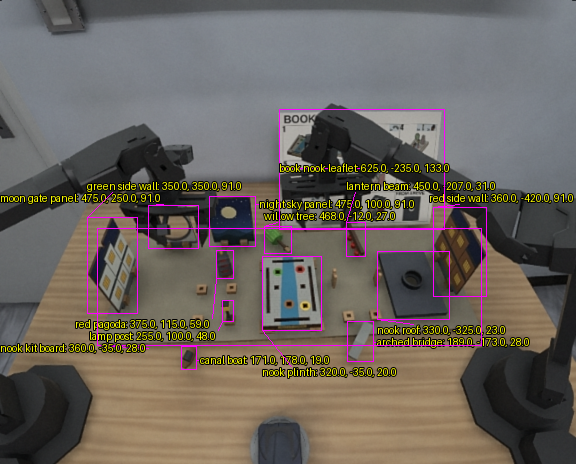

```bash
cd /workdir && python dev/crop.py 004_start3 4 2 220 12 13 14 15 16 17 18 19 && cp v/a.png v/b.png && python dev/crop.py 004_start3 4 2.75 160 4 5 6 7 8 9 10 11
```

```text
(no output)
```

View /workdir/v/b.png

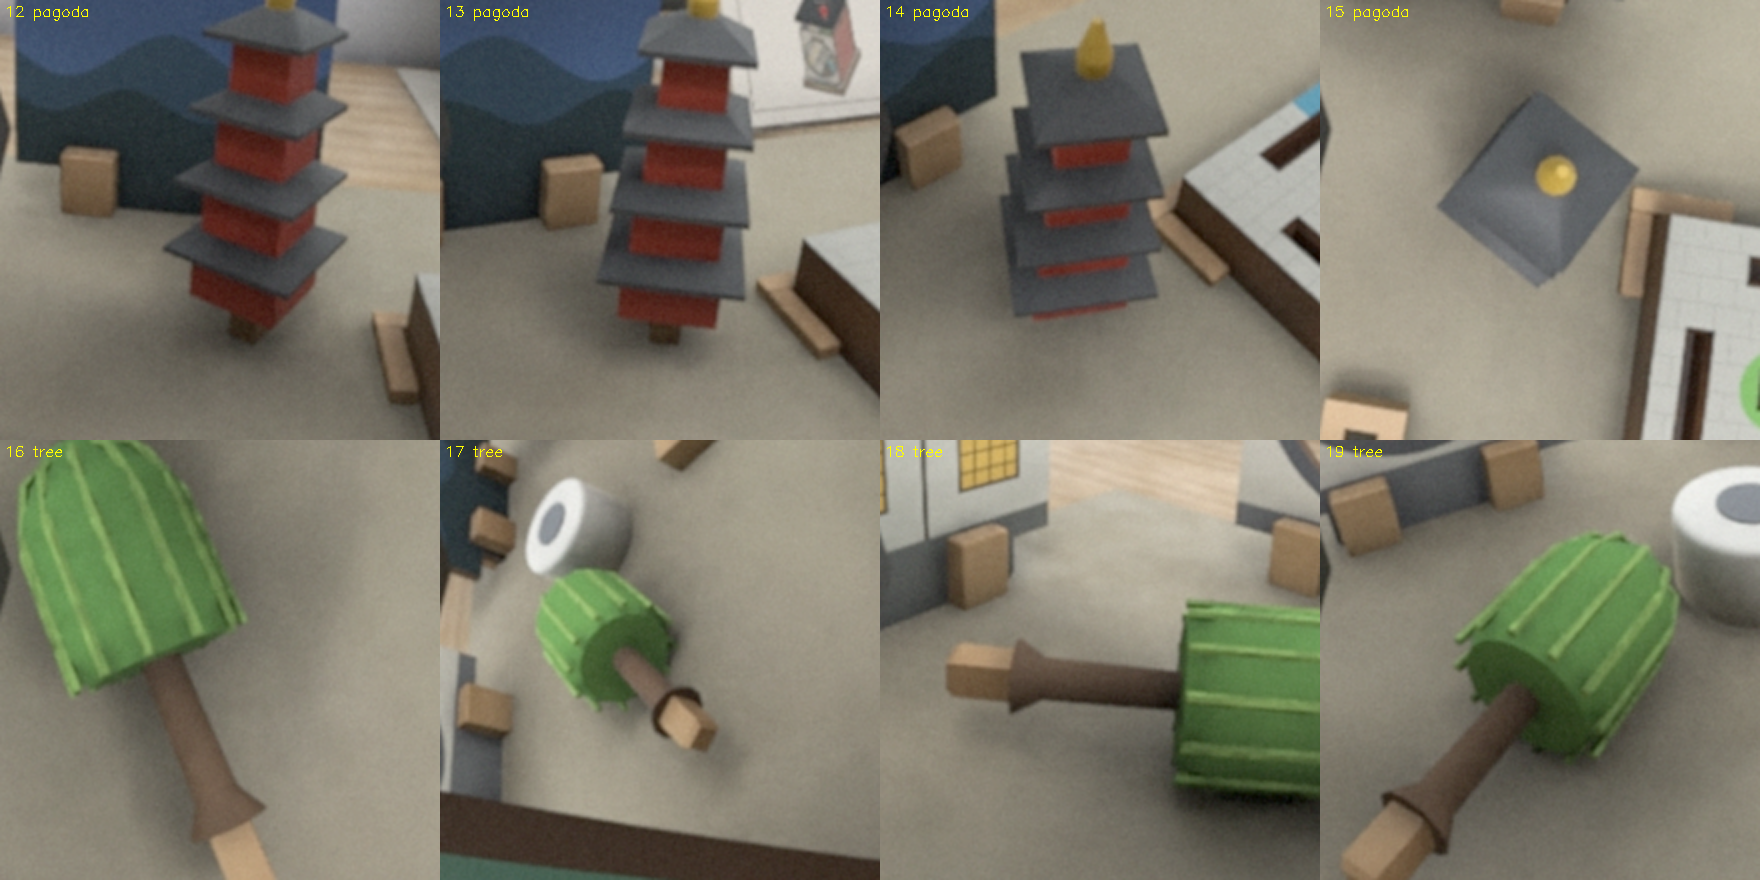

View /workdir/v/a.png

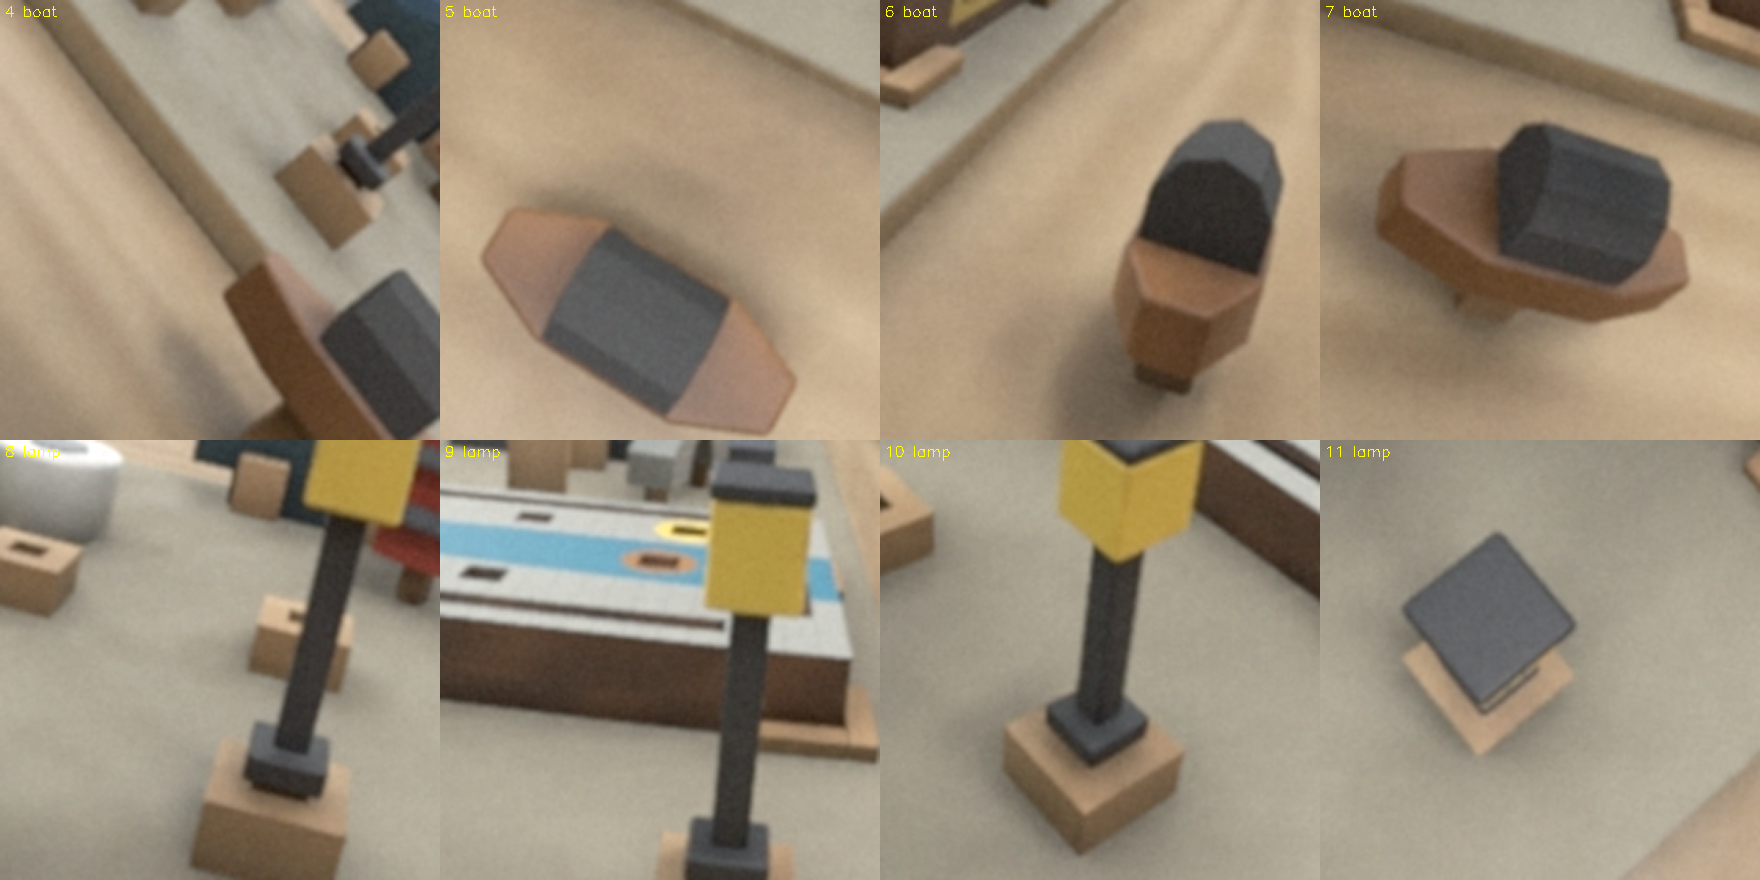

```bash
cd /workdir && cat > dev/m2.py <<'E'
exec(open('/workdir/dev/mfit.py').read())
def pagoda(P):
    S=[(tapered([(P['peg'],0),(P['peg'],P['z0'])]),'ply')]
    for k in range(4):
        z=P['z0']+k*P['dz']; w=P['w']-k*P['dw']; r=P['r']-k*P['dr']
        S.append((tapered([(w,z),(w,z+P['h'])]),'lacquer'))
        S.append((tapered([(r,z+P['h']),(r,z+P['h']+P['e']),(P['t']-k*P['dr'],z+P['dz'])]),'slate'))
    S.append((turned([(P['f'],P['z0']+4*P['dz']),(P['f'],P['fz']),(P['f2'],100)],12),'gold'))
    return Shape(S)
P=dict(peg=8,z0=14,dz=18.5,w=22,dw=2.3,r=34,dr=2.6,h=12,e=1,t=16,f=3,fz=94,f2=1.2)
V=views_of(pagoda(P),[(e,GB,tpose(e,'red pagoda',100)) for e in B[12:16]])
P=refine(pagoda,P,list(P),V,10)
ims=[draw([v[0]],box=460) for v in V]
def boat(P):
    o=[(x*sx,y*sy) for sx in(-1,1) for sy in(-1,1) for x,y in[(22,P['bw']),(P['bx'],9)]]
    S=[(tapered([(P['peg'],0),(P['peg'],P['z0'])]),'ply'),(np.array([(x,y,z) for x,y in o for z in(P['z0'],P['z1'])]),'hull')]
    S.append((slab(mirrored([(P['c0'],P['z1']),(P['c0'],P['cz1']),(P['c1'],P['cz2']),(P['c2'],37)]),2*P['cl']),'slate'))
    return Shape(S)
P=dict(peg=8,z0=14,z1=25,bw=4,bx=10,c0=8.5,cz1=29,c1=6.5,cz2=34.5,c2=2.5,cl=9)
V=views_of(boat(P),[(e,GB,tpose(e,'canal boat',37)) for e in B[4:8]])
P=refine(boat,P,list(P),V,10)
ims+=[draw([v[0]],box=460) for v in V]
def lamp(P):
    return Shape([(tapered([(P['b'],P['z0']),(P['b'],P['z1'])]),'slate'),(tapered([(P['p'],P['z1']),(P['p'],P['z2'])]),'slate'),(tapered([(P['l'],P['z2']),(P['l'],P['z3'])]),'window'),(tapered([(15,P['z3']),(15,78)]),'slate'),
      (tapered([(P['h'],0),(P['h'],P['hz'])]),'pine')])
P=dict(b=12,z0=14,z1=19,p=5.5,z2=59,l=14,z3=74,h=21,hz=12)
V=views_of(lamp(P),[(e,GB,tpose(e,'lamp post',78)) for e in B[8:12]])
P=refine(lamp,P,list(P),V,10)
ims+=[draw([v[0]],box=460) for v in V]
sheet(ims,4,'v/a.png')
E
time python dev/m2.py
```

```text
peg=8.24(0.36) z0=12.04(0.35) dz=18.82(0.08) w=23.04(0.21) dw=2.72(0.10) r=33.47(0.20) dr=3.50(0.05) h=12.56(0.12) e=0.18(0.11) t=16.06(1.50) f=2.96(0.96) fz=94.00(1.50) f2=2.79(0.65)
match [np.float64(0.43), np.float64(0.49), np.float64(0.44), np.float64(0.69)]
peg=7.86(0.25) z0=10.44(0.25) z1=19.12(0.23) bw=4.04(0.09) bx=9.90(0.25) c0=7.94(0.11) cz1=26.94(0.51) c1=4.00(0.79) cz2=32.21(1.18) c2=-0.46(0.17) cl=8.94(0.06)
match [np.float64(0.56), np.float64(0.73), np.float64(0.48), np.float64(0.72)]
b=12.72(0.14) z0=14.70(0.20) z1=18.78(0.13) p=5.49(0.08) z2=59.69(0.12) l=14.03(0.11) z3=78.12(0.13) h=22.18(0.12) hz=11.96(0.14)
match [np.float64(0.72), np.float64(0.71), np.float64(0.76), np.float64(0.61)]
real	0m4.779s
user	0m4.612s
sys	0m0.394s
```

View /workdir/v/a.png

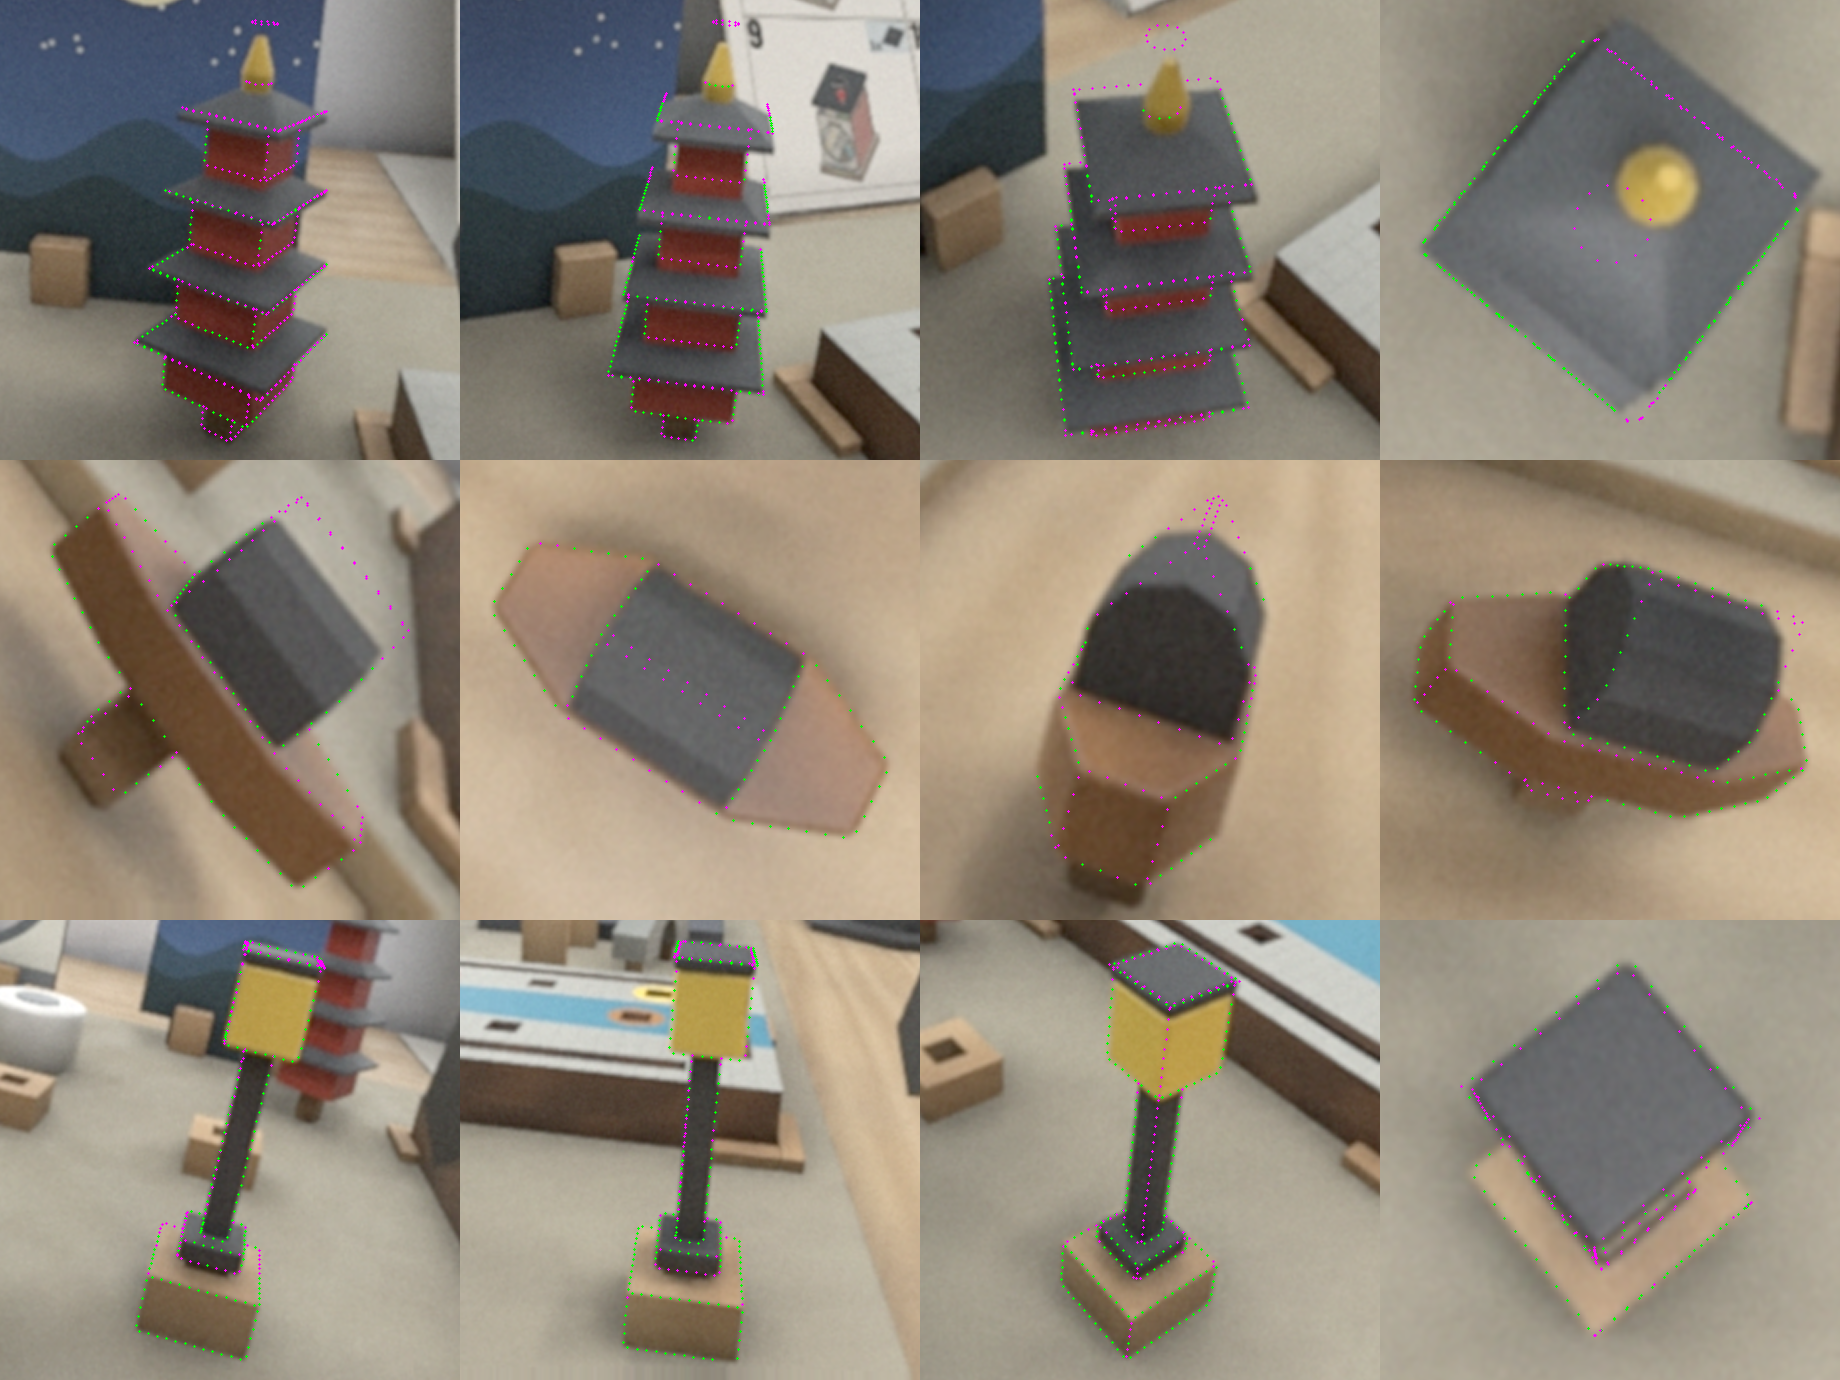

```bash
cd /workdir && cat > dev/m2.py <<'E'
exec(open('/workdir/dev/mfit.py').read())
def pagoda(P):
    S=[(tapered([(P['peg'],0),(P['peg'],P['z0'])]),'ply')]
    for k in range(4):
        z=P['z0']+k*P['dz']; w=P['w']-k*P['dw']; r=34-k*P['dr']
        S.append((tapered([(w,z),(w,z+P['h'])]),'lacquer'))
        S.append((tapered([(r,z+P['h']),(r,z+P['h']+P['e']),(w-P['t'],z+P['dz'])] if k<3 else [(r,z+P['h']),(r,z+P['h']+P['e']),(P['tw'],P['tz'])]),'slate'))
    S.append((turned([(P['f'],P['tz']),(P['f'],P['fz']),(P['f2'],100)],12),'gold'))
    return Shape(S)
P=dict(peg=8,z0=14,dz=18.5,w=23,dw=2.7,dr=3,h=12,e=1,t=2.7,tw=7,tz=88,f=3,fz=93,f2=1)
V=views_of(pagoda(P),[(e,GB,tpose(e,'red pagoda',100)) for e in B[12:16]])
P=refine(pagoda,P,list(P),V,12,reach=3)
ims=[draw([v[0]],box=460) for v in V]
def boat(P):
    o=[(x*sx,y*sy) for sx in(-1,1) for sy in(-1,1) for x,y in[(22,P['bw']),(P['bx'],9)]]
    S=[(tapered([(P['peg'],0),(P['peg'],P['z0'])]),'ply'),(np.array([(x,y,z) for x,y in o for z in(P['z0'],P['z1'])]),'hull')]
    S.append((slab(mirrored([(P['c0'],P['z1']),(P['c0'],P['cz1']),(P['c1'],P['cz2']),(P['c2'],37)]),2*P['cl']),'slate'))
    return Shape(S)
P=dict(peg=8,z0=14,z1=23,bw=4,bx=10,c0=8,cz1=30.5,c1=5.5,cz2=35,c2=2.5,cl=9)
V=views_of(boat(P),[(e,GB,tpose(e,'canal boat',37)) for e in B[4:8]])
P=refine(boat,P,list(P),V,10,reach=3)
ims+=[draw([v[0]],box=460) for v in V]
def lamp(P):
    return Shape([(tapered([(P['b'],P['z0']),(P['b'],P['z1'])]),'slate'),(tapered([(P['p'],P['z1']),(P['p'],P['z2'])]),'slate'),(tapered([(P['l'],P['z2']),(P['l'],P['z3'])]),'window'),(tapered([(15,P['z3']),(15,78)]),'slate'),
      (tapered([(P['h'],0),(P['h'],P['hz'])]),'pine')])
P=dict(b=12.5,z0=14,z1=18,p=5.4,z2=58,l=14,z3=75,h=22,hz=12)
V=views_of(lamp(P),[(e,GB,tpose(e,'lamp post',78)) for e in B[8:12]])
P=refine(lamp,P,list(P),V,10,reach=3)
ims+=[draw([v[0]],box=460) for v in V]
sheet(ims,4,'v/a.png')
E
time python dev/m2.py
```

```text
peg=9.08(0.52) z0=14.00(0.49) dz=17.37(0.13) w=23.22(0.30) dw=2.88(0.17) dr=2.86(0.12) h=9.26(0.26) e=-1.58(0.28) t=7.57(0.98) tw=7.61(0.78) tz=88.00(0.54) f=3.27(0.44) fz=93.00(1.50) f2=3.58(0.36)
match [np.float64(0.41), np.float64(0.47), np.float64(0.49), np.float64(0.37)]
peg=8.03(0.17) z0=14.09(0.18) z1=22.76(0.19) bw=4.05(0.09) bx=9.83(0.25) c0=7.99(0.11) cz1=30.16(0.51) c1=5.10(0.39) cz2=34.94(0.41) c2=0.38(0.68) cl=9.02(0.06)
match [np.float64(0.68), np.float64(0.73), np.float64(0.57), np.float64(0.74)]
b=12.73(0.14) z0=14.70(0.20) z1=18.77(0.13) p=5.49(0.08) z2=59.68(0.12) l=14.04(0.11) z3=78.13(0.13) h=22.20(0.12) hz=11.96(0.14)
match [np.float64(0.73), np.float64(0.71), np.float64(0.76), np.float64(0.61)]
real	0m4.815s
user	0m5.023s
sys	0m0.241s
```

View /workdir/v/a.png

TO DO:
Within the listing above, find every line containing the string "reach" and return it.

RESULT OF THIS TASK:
P=refine(pagoda,P,list(P),V,12,reach=3)
P=refine(boat,P,list(P),V,10,reach=3)
P=refine(lamp,P,list(P),V,10,reach=3)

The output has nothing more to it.